Hidey hi chickiedees! (And chickiedoos if there are any menfolk here)
I've just joined this forum today after browsing through it for a couple of days so I thought the best place to start off on a new forum is in the intro section!
So... About me.
Well I'm Lunaaabelle, ok, no I'm not really but let's pretend
I've just turned 25 at the beginning of the month, I have a wonderful boyfriend who I've been dating since January 2015 and we're planning to move in together around June time! (Exciting right!) Currently I live in my childhood home with my younger sister, we get on really well she's like my best friend <3
I love to scrapbook, make cards, play The Sims, read fantasy and romance novels, get out into nature, read Tarot, binge watch tv shows and practise my photography. I'm also super interested in cosplay - I've only done one so far but would love it do more!
I am obsessed with Disney and have the soundtracks in my car, I also love female fronted bands like Evanescence, Within Temptation and recently, Sleigh Bells.
I'm also at my heighest ever recorded weight. Hence the reason I am here.
My weight journey has been long and painful. At a very early age I have disliked myself, not liking my body, my face, my hair, or who I am. As a teenager this manifested it's ways that I'm not sure can be discussed here?
At 14 I became depressed and started hurting myself.
At 15 I started starving myself and competing with The Ana Girls. I also got my first boyfriend.
At 17 I was so thin that I had bruises on my ribs from sleeping on my front. I was also at my lowest and was forced into therapy.
At 18 I failed to get into uni and my boyfriend (still the same one from age 15) started becoming abusive in a number of ways.

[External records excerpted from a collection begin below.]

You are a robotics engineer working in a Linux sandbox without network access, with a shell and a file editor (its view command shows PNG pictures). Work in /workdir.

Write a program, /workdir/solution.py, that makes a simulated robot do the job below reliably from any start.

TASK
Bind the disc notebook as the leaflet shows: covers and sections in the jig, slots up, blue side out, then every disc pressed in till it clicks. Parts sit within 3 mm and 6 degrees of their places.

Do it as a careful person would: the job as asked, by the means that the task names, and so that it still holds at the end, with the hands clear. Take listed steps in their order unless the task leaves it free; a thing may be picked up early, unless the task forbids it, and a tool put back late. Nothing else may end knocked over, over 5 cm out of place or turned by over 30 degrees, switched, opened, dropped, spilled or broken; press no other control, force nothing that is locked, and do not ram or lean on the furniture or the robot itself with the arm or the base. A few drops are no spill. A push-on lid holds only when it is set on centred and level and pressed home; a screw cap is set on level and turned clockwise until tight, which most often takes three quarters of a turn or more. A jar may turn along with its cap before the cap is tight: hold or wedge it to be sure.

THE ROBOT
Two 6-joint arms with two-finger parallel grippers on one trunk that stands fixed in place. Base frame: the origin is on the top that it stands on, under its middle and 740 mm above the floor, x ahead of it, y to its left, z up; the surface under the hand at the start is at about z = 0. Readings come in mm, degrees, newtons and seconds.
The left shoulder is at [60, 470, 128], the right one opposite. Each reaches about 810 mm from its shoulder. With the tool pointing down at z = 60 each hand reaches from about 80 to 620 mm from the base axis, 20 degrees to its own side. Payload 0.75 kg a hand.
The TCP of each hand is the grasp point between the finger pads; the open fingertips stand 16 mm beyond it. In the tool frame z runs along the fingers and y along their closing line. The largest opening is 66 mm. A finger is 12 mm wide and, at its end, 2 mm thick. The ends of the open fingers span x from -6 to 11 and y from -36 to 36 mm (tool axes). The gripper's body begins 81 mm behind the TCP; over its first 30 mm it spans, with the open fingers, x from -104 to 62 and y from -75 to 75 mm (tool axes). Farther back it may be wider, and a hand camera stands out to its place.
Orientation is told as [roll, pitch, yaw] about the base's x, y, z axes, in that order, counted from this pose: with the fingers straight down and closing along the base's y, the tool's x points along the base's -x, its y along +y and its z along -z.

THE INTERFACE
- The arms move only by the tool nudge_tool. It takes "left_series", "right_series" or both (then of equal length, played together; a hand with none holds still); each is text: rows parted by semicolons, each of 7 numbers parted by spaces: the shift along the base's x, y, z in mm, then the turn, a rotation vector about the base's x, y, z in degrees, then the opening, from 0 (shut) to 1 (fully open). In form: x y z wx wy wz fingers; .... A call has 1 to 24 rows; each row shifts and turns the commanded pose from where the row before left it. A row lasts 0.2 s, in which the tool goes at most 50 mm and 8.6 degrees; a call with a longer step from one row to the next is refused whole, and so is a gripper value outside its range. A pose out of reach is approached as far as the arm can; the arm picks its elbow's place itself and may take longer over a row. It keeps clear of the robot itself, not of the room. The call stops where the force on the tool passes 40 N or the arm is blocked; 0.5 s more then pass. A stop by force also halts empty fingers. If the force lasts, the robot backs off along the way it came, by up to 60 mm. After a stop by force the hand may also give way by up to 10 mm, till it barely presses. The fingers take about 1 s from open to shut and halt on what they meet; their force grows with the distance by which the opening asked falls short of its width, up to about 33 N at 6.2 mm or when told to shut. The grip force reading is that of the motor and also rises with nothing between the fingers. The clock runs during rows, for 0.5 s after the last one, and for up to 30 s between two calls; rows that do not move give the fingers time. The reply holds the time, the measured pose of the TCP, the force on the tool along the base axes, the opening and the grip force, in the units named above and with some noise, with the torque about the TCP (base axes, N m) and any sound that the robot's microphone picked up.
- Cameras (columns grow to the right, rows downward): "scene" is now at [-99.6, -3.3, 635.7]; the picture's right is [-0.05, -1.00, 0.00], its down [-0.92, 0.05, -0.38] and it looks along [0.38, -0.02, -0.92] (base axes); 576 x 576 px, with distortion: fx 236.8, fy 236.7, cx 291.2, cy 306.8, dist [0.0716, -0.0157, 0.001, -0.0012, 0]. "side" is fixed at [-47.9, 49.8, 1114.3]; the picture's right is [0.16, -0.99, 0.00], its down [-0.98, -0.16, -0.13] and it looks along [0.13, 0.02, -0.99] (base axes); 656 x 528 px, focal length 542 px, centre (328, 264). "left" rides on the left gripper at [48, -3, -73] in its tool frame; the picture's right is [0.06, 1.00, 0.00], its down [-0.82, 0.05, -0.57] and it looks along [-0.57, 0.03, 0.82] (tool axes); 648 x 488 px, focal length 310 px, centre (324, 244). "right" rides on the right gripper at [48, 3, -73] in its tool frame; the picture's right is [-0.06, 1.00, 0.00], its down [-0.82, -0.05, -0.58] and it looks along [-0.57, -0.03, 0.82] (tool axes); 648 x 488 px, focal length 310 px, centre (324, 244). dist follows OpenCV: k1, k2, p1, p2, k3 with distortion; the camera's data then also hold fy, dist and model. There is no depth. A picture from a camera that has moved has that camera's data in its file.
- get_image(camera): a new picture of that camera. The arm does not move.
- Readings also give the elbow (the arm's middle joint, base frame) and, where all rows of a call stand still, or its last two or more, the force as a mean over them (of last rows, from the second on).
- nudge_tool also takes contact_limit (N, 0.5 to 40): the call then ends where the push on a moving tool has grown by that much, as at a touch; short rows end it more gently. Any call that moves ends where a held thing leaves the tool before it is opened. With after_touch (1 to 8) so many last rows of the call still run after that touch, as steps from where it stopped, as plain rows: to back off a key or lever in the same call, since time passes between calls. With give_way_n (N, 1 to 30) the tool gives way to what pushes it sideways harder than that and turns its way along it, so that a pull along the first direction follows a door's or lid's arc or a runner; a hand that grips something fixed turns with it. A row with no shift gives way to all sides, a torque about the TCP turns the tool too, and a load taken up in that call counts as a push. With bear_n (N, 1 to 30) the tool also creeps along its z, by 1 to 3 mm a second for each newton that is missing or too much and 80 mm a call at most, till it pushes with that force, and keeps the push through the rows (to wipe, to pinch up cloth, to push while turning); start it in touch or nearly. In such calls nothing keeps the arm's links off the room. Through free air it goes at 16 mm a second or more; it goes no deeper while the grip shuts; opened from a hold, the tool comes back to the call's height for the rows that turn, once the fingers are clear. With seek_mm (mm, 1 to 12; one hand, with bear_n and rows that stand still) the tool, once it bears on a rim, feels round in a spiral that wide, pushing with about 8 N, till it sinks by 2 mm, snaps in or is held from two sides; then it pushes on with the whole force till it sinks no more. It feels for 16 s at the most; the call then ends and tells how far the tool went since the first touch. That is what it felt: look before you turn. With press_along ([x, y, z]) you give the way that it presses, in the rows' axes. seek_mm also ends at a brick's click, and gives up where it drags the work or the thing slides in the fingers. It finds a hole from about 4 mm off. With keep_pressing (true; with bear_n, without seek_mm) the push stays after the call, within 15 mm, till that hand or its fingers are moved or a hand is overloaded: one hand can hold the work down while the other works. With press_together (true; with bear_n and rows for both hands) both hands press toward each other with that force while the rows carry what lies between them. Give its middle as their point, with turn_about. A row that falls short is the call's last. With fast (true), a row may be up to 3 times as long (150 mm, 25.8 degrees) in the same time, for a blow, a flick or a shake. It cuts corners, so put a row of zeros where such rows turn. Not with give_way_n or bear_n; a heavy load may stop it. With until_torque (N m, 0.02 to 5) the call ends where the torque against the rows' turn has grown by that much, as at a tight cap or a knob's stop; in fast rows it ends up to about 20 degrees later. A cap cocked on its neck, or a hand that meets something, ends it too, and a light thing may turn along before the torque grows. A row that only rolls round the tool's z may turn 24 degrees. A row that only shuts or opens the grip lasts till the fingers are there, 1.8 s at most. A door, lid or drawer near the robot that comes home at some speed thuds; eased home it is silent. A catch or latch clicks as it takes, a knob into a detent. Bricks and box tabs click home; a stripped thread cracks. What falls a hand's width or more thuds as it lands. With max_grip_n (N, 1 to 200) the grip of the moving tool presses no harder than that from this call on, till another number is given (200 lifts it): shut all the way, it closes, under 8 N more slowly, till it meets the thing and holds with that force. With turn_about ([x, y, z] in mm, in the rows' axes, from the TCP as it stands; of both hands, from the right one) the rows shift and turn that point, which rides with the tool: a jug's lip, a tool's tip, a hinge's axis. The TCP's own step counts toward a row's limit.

At 20, just before my birthday, he dumped me. I was relieved.
At 21 my new, much older boyfriend, said if I didn't stop hurting myself he would leave me. I replaced the pain I was causing with food. And this is where binge-eating replaced restriction.
I have been a binge-eater ever since. I clearly have never learnt to deal with my triggers, and instead eat until they are quiet. I am now able to recognise this though so I am hoping that in time I can conquer it.
At 22 he dumped me as my mental health was "too hard" for him.
At 23 I met my current boyfriend, and have gained lots of realtionship weight but I love him and we're very happy together.
I now weight 206lb. My lowest weight at 17 was 124lb.
I have decided after seeing recent holiday snaps that now is the time to change, for good, to be healthy as well as attractive.
I want to learn to get over my water phobia in the long run and learn to swim, I want to start Roller Derby and Pole lessons, I want to complete the C25K programme. Right now, I'm just starting small with going to the gym on a more regular basis!
I'm hoping to make friends here, and hopefully build a support network.
This is a little snapshot into who I am, I hope you like her.